Les sciences naturelles existeront à condition qu’on détruise leur objet. Tel est le point de vue de Marie-Paule Nougaret, journaliste, auteur de La Cité des Plantes, en ville au temps des pollutions (Actes Sud). Article paru sur Mediapart le 1er février.

Les sciences naturelles existeront à condition qu’on détruise leur objet

La difficulté c’est d’y croire. Lorsque l’on a, trente ans durant, martelé qu’il fallait estimer la valeur de la biodiversité : tout ce qu’on perd à casser les milieux vivants; que négliger les coûts de pollution tuerait l’économie, ne pouvait pas durer, on s’est réjoui forcément de l’évaluation dite du millénaire, malgré ses connotations de millénarisme, de peur irraisonnée.

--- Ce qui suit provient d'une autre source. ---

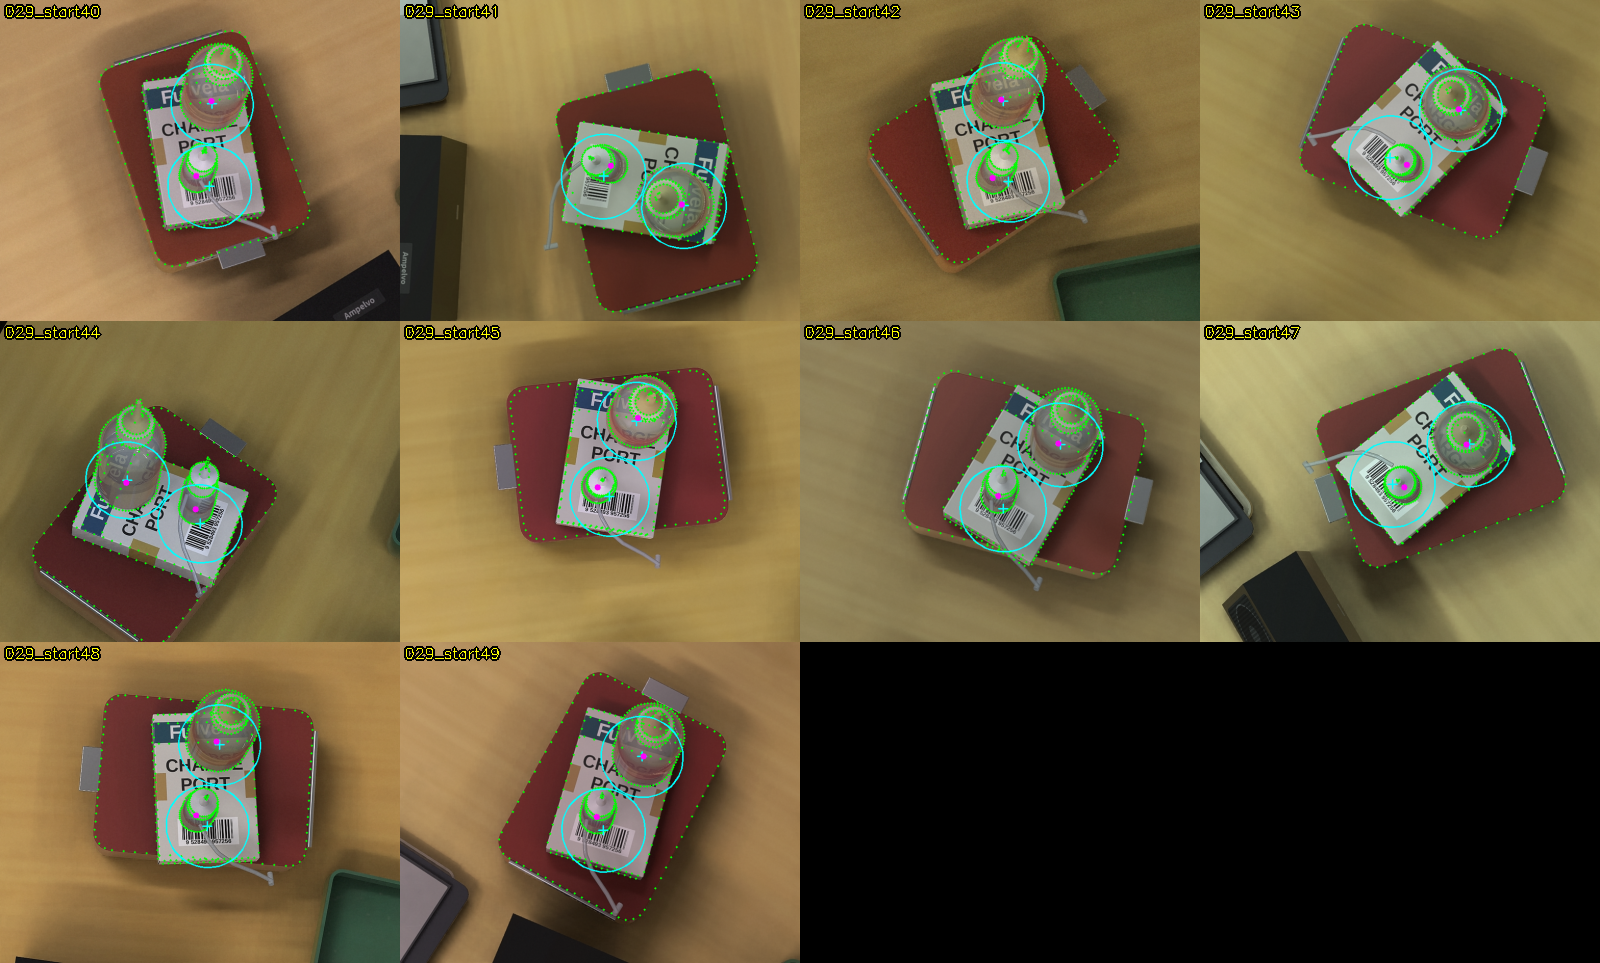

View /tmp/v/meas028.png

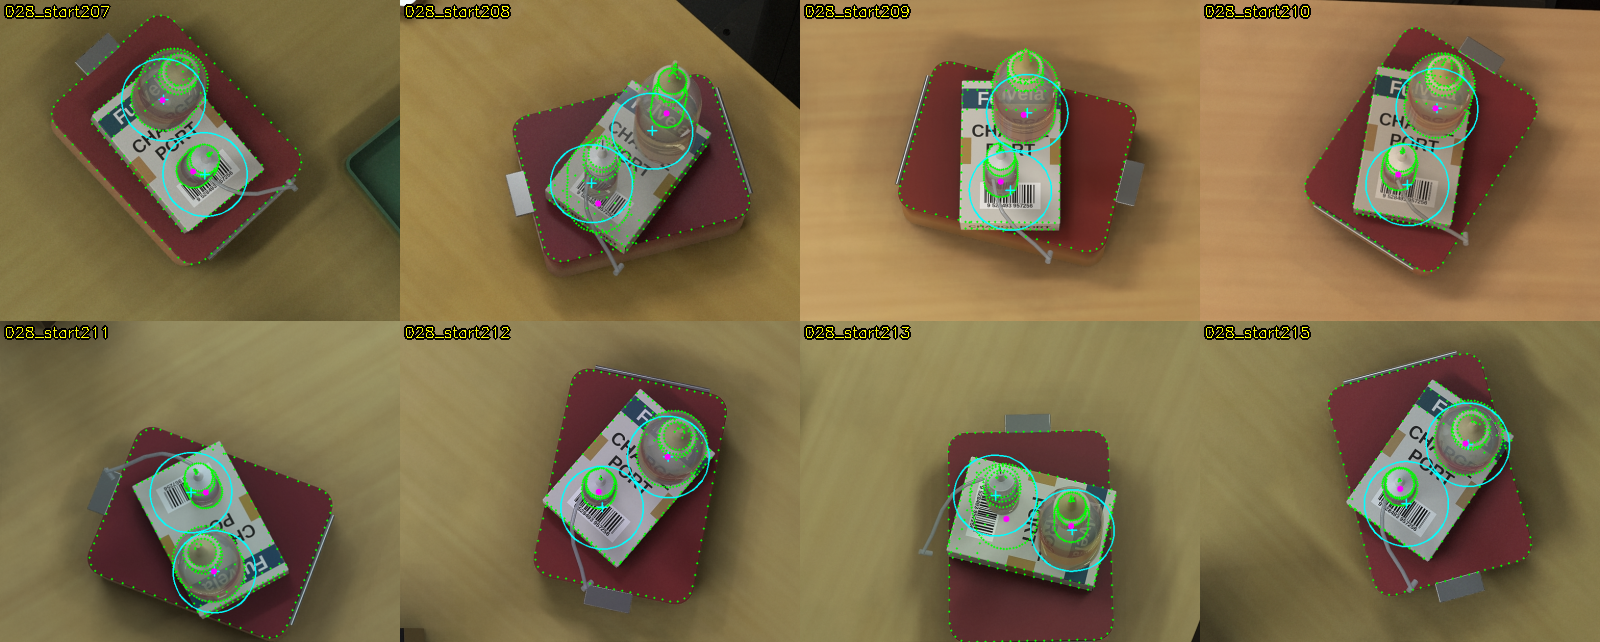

Les naturalistes soudain, qui voyaient leurs disciplines mourir : botanique, zoologie, microbiologie, ont reçu des budgets pour évaluer « les services » des écosystèmes. L’opération financée par l’institut (américain) « des ressources mondiales », World Ressource Institute, vise à « renforcer» les institutions scientifiques qui y participent, une excellente chose en soi.

Une étude préliminaire, parue en 1999 dans Nature, avait estimé les bons offices des écosystèmes à 33 trillions de $, le double de l’activité économique de la même année. En science, pourtant, c’est absurde. On ne peut pas mettre un prix sur le service le plus vital, la stabilisation de l’oxygène à 20,8% de l’atmosphère (depuis 250 millions d’années) dont on ignore tout. On ne peut pas déterminer la valeur monétaire de la germination des graines ou de la digestion des animaux. La nature travaille gratuitement « comme les femmes à la maison» remarque Vandana Shiva, écologiste, physicienne et indienne. « Est vivant ce dont la maintenance s’opère de l’intérieur ».

Mais du point de vue étroit du commerce mondial, en grande partie jeu d’écritures à l’intérieur de firmes, tout peut se chiffrer : ces prix là existent déjà. Il suffit pour les trouver de bien étudier les marchés.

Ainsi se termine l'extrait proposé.